11 Feb 2014, 00:01
I wasn't sure whether you lived or worked somewhere where you'd have some sort of dehumidifier that you could leave off for a comparison. My main reservation with switch sampler kits is that switch feel depends a lot on how you position your hands: two-finger prodding even a Filco Zero XM doesn't actually feel a fraction as bad as if you try to type on it properly, when you realise just how much force is truly required. That said, I have definitely perceived (correctly or incorrectly) that the feel of Alps switches varies from day to day, and the only explanation I've seen so far from anyone is humidity.

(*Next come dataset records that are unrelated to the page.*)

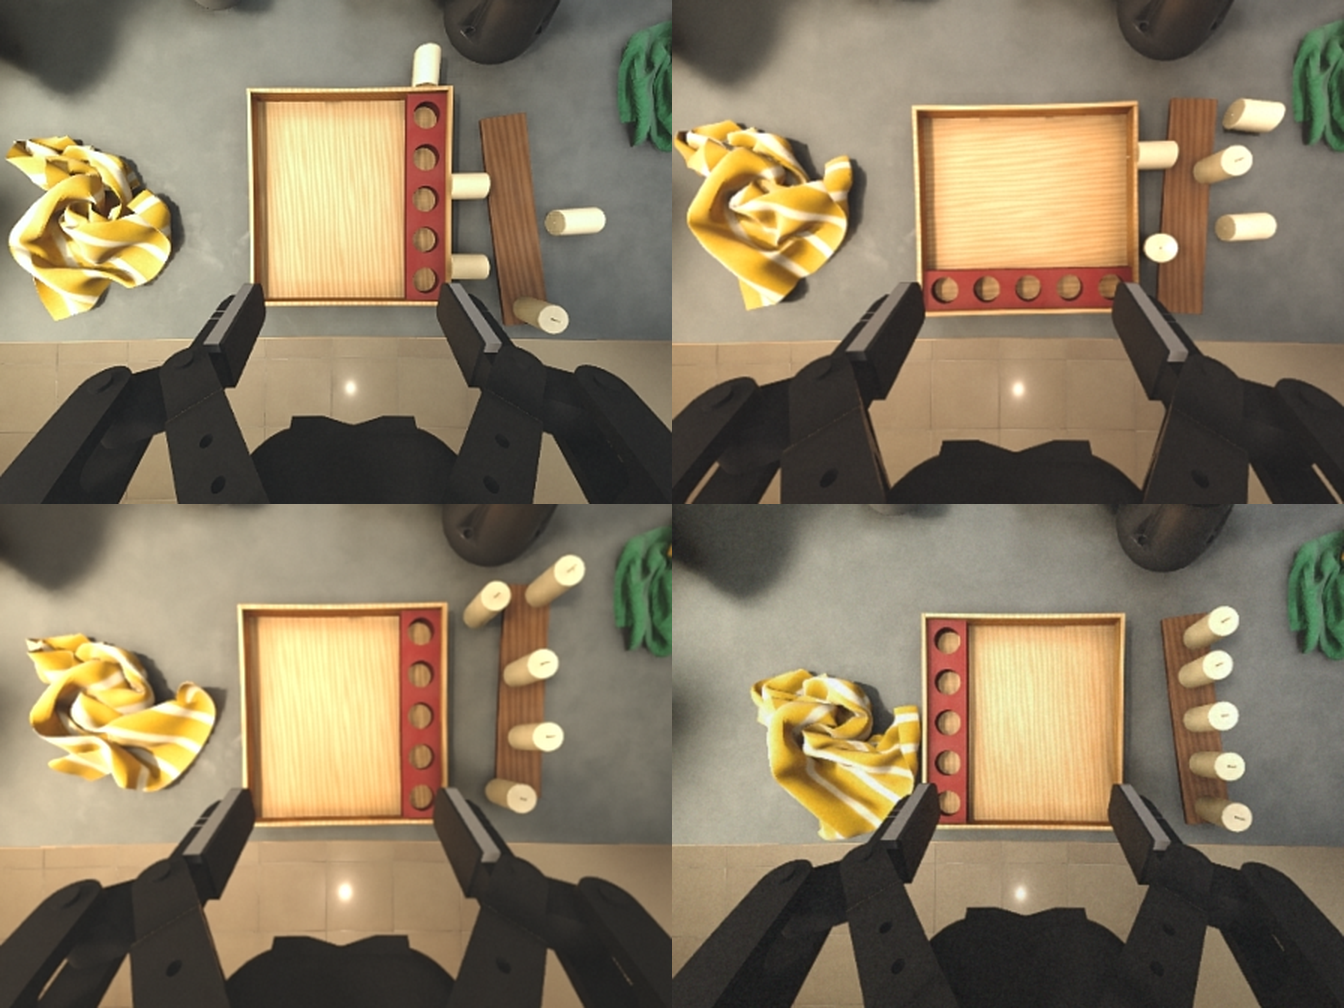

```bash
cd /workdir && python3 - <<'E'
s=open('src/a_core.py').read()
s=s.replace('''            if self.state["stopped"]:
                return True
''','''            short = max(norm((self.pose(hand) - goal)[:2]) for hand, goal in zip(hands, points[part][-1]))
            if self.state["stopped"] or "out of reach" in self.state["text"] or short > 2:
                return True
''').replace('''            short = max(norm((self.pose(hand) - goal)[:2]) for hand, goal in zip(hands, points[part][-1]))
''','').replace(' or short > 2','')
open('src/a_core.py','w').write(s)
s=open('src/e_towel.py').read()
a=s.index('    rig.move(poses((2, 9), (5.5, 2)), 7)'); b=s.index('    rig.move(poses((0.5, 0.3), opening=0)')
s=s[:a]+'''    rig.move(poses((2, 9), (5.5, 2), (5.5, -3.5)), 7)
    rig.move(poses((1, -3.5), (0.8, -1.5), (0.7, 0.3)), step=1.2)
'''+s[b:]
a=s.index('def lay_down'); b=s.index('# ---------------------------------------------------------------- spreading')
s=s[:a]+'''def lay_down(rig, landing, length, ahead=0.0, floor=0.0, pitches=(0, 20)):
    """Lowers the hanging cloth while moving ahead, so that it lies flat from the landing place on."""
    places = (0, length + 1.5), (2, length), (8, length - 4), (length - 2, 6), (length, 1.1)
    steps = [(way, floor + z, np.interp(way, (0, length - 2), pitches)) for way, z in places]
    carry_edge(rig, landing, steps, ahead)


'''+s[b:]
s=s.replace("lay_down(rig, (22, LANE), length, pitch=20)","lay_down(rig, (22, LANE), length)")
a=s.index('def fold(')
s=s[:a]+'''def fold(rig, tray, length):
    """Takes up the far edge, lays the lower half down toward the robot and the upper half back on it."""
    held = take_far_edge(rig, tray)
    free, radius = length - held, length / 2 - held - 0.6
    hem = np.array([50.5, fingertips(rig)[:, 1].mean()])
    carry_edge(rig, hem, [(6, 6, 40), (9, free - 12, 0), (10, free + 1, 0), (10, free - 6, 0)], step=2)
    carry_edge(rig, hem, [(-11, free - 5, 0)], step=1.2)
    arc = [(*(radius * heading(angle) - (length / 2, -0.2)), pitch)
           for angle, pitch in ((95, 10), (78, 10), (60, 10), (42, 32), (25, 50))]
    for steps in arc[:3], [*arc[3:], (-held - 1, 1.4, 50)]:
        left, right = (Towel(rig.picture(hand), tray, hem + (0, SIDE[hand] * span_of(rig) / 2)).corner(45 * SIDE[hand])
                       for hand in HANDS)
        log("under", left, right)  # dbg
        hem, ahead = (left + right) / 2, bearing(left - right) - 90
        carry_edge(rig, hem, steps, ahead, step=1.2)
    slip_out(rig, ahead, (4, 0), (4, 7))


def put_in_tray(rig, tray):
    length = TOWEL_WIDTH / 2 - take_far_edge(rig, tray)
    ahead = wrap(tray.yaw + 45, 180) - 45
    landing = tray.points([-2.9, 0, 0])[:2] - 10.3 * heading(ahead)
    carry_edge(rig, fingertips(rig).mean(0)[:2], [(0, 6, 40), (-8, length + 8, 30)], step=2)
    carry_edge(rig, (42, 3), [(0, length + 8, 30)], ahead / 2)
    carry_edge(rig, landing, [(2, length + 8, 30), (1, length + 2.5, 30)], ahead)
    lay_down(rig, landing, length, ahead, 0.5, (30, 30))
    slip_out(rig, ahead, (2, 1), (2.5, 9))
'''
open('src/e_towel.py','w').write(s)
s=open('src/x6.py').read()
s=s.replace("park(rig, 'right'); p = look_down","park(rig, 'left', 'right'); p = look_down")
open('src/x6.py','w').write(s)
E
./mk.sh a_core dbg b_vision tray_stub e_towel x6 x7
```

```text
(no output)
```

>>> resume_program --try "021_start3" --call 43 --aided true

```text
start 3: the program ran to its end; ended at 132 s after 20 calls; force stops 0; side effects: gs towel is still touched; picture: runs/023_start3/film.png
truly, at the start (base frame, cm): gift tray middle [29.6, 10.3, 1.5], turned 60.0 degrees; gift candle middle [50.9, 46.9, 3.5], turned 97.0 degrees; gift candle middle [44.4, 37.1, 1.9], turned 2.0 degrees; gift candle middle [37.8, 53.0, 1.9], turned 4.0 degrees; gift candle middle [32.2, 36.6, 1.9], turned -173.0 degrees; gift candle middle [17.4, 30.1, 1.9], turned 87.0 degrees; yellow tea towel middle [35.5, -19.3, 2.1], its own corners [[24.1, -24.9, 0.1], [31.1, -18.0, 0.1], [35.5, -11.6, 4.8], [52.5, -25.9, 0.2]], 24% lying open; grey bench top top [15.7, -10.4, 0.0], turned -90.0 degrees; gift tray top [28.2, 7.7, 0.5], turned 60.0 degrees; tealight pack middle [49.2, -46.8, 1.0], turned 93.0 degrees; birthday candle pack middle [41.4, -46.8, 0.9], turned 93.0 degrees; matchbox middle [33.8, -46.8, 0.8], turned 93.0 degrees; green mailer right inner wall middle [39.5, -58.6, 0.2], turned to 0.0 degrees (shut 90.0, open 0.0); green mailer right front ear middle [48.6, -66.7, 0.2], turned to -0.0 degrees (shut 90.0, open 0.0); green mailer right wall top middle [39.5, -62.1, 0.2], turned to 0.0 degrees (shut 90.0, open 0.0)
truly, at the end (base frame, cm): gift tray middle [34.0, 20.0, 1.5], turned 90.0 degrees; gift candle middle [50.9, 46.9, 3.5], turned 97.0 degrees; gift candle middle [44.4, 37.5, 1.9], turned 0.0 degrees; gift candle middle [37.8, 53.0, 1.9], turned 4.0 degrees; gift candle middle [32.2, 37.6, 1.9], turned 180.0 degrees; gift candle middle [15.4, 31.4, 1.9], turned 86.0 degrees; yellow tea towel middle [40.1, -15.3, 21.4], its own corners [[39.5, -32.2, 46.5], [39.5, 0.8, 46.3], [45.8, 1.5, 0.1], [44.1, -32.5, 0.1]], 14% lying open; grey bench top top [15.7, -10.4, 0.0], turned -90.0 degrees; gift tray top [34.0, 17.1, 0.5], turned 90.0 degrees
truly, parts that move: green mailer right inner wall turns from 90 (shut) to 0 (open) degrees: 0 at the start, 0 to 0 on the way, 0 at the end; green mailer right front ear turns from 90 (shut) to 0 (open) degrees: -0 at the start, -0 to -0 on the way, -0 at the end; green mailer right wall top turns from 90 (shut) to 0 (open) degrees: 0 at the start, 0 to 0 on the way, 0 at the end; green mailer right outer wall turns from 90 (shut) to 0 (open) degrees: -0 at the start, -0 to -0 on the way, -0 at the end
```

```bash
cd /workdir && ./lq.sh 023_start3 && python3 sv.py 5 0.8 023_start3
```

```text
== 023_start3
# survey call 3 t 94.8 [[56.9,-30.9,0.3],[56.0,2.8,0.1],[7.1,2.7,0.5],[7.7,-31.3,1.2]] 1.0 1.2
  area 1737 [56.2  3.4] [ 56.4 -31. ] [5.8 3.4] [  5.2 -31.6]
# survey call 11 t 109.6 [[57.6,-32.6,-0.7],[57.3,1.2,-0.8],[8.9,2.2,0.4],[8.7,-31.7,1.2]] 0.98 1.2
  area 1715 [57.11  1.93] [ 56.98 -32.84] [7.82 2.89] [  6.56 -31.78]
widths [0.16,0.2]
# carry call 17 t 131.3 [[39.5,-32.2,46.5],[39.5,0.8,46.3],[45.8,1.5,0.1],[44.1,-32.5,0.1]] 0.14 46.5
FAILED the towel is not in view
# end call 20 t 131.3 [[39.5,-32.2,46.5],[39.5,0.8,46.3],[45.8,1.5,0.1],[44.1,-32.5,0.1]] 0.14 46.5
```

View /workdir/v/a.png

I notice when I go back to work on a Monday morning that my office keyboard feels a lot lighter than it did on the Friday. It might be due to my nasty T-Rex typing posture at home, compared to a proper desk height at work, as a proper posture improves switch feel a lot. Filco Zero XM again: dreadful at home, but almost usable at work (and those are super stiffy switches).
Interestingly, when I tried my three new keyboards on my desk at home earlier in the year (crammed in in front of my Filco) — an NTC plastic plate white Alps, 1996 Model M, and possibly the Peerless (not sure what the third one was), the Model M was the only one that I could actually use comfortably. I was quite surprised at how usable it was. The near-linear force curve and long pretravel must have helped under these conditions; short pretravel is helped by having a correct typing posture where you can better exert the correct actuation force. I found Cherry ML to be the best switch of the lot for accuracy at home (it's rough, but really comfortable, with the right weighting for the travel), but the fn/ctrl arrangement drives me bonkers — one day I'll lay my hands on a full-size ML keyboard.
Having actual measurements will take care of all my situation-dependent perception problems, but it may never explain why Alps switches are so temperamental.
With luck we can also settle the specification difference between all the similar Alps models (brown/green/yellow/grey/cream linear, blue/white/yellow clicky, brown/cream/orange/salmon/black/cream damped/white damped tactile). I suspect Daemon Raccoon is too far away to measure her crazy double-action switches — Alps cite a staggering 500 gf for stage 2, above 90 gf for stage 1!